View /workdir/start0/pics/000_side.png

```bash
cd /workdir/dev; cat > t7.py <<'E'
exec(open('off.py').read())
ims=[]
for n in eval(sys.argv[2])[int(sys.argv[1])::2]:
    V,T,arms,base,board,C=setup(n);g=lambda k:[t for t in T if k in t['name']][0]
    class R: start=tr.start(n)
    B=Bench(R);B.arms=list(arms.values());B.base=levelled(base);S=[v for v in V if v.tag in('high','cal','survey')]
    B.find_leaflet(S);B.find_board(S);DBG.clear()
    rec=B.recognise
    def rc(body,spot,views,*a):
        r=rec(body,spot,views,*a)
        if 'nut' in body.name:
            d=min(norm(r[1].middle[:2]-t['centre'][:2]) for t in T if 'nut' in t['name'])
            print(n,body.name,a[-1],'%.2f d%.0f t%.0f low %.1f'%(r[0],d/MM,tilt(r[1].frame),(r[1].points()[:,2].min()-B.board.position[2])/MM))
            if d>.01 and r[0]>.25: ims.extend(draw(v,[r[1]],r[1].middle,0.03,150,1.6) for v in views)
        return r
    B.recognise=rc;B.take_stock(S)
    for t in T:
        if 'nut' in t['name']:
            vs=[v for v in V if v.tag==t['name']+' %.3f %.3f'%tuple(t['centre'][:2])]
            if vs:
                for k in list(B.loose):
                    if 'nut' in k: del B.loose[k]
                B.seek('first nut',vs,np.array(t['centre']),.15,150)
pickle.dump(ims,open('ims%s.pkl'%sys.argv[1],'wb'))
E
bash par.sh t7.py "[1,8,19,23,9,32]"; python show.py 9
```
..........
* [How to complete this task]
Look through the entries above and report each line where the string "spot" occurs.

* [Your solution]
    def rc(body,spot,views,*a):
        r=rec(body,spot,views,*a)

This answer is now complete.